Picik sekali pikirannya, Nadin yang awalnya tidak pernah memiliki niat jahat untuk melaporkan Zain ke polisi mendadak terpikir saat ini. Sungguh Nadin bingung berhadapan dengan pria ini, nyatanya isu tentang sifat keras kepala dan semaunya sendiri dari seorang Zain bukan isapan jempol belaka, tapi memang kenyataannya.
Dia bertanya kapan siapnya, ketika Nadin menjawab keputusan ternyata tetap di tangannya. Lamarannya hanya kedok saja, pada akhirnya Nadin tak punya hak menentukan lebih walau sebelumnya Zain memang menurut.
.
.
Zain tidak pernah bercanda dengan ucapannya, apa yang dia katakan selalu dapat dibuktikan.
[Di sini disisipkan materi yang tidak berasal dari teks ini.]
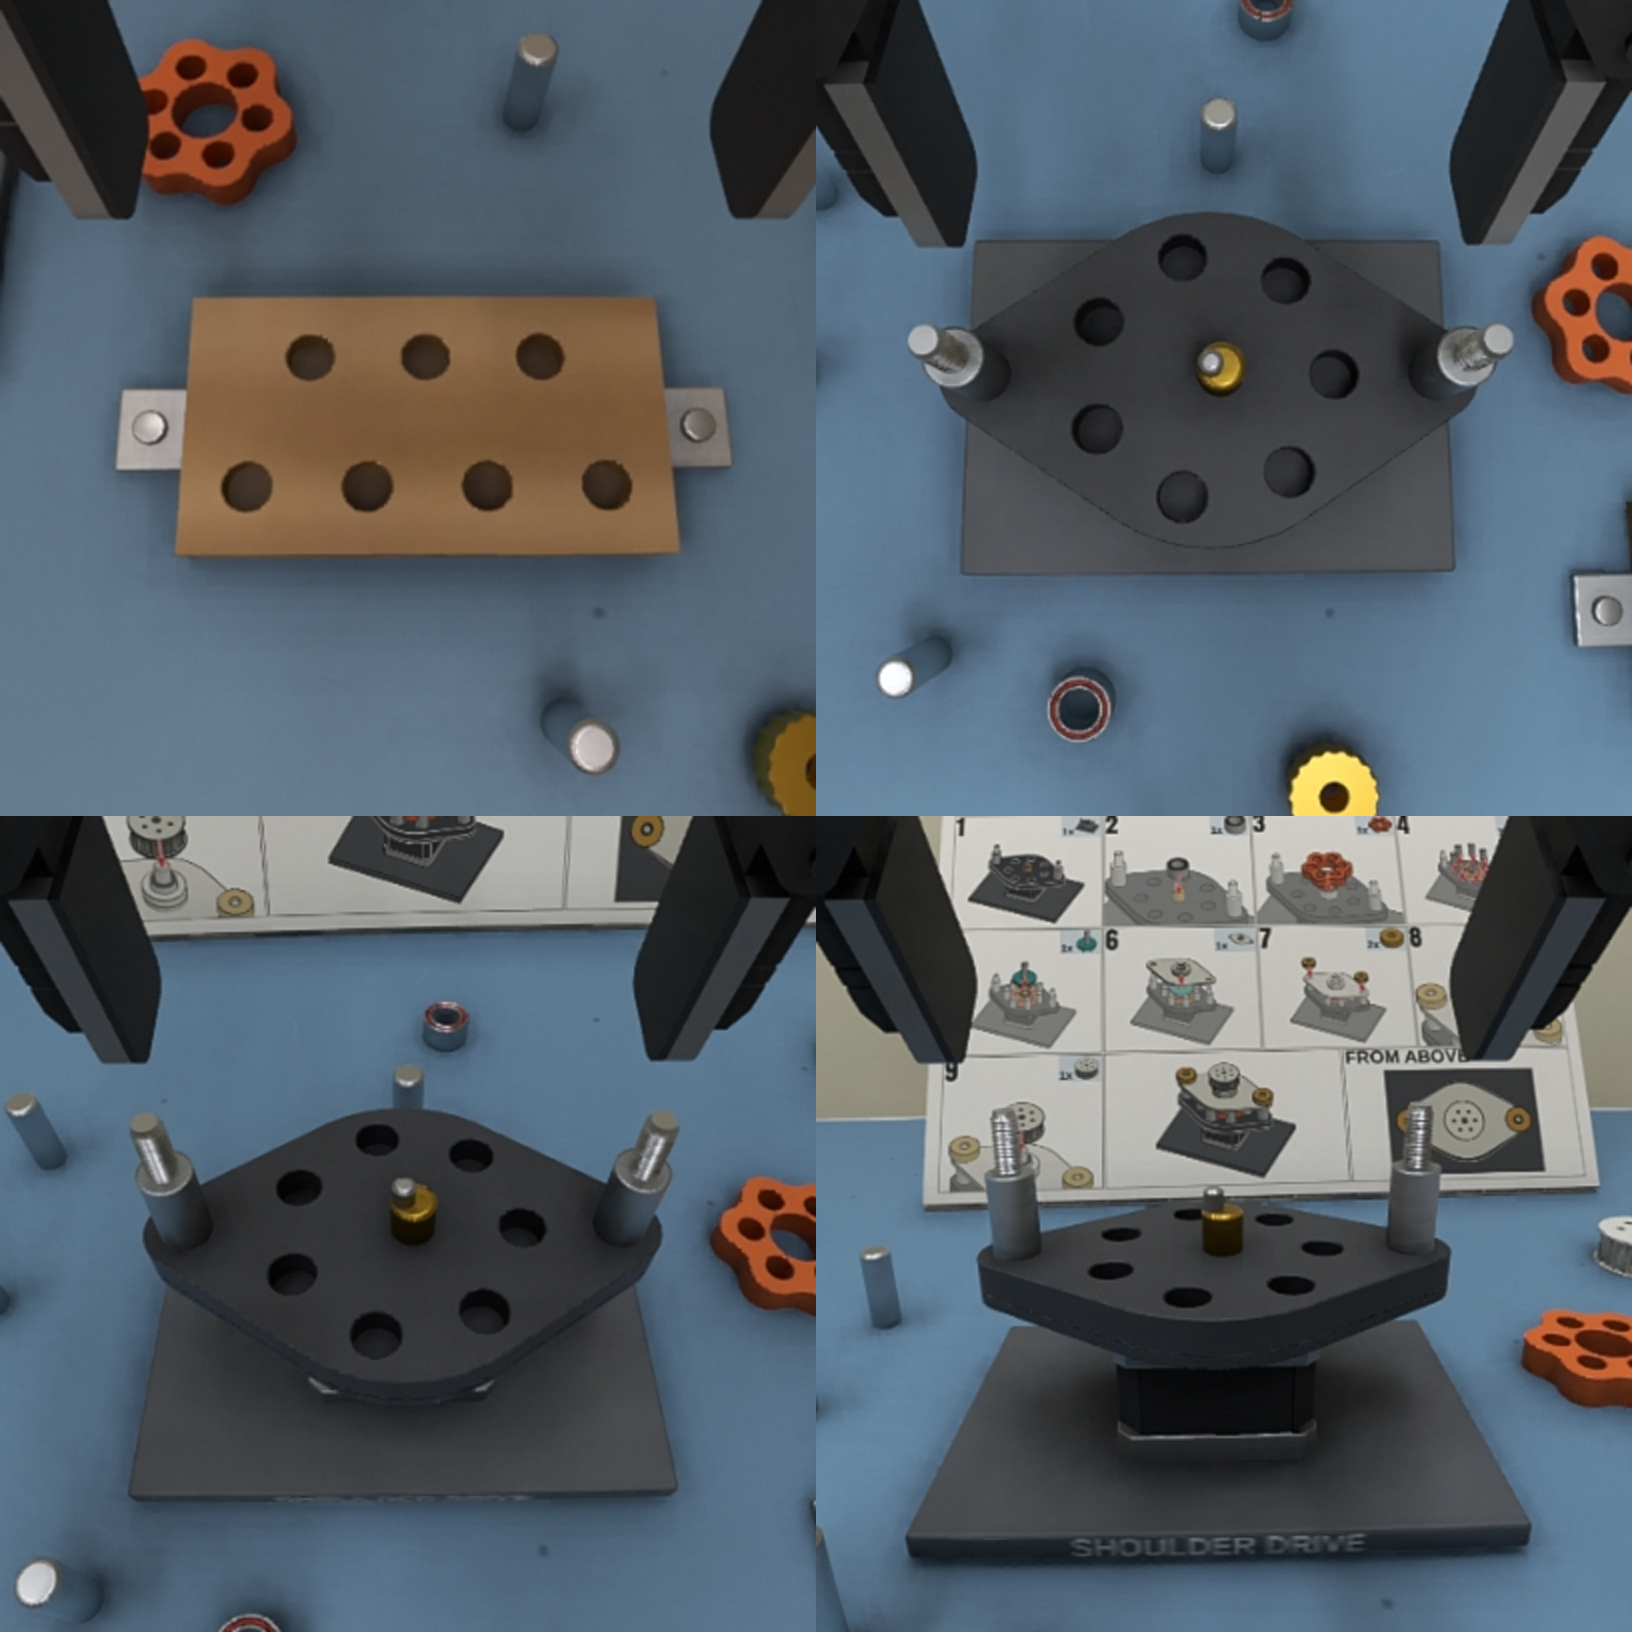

Setelah tadi siang melamar dengan 85 persen unsur paksaan, malam ini dia benar-benar menikahi Nadin secara Agama dengan diketahui dua orang saksi yang merupakan teman dekat Zain.
Pernikahan super kilat yang sama sekali tidak pernah terbayangkan. Hendak duduk saja lesu dan dan Nadin menjalani pernikahan di kamar rumah sakit. Beralaskan Zain harus pergi besok pagi, dia terpaksa jadi pengantin dengan baju orang sakit.
Yang penting sah, begitu kalau kata saksinya. Walau terkesan dadakan, mereka masih tetap serius dan khusyuk, Nadin juga masih gugup kala Zain menyebut namanya dengan begitu mantap.
Lebih gugup lagi, kala Zain diminta untuk memegang ubun-ubunnya. Perasaan Nadin campur aduk, dia merasa seolah tengah bermimpi dan andai terbangun saat ini dia akan berlari.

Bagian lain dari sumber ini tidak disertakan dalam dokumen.